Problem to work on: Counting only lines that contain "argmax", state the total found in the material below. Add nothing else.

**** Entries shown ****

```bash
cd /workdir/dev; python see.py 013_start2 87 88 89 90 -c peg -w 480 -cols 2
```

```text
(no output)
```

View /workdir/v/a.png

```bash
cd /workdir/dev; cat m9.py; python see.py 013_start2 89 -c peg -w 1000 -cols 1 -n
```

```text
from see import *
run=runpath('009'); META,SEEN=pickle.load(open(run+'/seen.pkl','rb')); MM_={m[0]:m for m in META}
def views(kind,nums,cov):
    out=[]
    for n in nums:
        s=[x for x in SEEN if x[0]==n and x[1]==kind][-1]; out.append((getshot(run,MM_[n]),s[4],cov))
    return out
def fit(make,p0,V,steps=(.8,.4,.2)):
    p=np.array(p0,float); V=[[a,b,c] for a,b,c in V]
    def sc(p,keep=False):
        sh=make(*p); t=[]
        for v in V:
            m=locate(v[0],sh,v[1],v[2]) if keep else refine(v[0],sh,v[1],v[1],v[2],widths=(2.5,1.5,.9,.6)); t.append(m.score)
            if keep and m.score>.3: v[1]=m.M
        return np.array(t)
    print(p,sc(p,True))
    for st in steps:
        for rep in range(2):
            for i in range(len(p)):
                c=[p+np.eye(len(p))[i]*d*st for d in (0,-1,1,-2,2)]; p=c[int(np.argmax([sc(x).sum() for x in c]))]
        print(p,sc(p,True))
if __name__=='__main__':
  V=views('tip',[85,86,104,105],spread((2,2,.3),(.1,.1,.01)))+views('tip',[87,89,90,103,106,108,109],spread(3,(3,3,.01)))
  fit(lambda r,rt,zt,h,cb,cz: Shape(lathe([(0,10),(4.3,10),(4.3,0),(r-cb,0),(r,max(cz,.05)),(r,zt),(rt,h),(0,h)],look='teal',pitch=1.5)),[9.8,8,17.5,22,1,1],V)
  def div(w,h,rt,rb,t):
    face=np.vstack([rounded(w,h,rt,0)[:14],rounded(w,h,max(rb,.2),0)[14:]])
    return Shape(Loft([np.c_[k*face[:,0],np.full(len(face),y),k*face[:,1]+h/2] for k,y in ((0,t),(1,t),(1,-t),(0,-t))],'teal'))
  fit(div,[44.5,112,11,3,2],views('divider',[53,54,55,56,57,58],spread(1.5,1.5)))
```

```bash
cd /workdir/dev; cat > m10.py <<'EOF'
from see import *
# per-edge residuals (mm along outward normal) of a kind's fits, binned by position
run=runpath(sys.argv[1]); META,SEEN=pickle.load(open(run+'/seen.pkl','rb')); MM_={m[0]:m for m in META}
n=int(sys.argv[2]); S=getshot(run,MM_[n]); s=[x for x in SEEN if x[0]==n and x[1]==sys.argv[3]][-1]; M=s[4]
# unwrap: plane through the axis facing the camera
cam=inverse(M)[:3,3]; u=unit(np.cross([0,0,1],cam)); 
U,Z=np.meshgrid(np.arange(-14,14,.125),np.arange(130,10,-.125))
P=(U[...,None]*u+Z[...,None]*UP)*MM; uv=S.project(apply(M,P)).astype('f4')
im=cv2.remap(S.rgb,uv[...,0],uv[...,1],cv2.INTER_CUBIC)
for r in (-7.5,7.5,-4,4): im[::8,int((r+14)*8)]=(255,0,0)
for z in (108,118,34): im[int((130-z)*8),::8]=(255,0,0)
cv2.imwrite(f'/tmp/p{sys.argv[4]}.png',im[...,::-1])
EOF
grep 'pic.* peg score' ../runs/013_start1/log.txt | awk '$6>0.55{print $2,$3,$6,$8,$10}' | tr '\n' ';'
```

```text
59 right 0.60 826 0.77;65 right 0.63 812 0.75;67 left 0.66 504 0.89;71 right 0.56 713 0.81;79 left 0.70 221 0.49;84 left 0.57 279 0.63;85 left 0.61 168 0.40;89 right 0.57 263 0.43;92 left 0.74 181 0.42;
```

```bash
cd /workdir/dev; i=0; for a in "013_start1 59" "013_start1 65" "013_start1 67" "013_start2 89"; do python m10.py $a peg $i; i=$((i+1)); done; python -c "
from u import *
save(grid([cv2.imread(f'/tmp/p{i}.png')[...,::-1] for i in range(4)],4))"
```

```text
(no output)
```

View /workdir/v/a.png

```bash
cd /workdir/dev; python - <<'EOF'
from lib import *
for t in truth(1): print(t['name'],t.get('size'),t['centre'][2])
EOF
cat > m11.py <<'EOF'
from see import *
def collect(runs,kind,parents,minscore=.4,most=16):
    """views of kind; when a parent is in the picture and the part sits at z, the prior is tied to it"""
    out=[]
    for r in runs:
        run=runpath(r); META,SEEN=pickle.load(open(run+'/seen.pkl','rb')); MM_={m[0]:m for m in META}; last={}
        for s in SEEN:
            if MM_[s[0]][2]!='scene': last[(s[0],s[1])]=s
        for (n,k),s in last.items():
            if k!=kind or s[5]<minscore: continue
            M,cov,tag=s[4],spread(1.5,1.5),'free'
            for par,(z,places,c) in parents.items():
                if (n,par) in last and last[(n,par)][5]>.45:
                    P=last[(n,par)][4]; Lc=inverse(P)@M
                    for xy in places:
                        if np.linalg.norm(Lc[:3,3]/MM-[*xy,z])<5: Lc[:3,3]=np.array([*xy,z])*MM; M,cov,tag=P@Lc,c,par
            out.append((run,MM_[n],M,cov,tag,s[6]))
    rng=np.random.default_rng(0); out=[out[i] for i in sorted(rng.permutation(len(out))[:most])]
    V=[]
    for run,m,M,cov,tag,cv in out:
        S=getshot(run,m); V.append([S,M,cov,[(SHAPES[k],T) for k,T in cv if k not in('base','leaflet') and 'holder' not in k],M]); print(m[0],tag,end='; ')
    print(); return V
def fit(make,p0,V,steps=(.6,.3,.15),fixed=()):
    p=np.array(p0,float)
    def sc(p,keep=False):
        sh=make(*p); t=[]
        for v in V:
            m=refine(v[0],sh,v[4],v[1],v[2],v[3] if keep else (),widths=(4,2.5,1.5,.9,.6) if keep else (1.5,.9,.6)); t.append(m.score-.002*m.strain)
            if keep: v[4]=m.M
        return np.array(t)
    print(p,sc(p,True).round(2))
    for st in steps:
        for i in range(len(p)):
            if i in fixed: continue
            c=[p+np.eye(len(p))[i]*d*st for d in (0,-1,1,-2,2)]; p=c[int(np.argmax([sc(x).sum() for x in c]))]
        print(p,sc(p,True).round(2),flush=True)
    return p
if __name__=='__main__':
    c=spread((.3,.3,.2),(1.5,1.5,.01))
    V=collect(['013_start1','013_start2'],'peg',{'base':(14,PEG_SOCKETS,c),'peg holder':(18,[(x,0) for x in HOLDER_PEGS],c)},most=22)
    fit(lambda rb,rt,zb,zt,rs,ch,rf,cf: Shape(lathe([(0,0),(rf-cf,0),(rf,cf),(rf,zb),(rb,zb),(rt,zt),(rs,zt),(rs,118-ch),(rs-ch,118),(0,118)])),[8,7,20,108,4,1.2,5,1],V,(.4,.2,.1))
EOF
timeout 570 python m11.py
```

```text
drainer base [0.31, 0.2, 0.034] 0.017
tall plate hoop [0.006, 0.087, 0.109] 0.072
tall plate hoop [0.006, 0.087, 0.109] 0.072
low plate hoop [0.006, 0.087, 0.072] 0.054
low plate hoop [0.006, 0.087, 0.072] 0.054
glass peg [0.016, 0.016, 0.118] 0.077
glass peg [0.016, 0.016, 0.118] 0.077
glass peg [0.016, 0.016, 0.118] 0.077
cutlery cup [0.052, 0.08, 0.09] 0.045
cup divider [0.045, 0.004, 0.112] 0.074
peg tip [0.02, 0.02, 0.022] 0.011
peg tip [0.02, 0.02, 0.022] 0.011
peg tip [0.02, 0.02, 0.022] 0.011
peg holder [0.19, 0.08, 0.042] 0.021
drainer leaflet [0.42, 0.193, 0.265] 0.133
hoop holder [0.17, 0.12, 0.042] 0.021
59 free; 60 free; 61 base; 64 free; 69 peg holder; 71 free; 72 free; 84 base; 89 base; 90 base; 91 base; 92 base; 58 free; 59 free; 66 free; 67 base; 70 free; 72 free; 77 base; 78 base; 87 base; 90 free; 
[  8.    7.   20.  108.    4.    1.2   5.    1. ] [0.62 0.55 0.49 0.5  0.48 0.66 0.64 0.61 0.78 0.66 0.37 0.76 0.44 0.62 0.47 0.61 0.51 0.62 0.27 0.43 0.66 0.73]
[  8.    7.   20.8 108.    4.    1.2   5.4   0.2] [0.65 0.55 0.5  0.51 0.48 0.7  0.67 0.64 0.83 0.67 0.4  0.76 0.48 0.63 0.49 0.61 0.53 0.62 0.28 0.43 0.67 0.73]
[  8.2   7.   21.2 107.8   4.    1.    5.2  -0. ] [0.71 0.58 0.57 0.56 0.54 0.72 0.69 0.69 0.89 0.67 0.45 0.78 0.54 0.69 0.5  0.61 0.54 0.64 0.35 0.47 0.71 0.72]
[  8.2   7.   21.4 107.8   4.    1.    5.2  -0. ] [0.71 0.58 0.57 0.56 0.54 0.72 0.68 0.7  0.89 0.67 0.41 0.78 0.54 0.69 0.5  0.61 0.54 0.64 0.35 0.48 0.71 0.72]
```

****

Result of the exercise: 2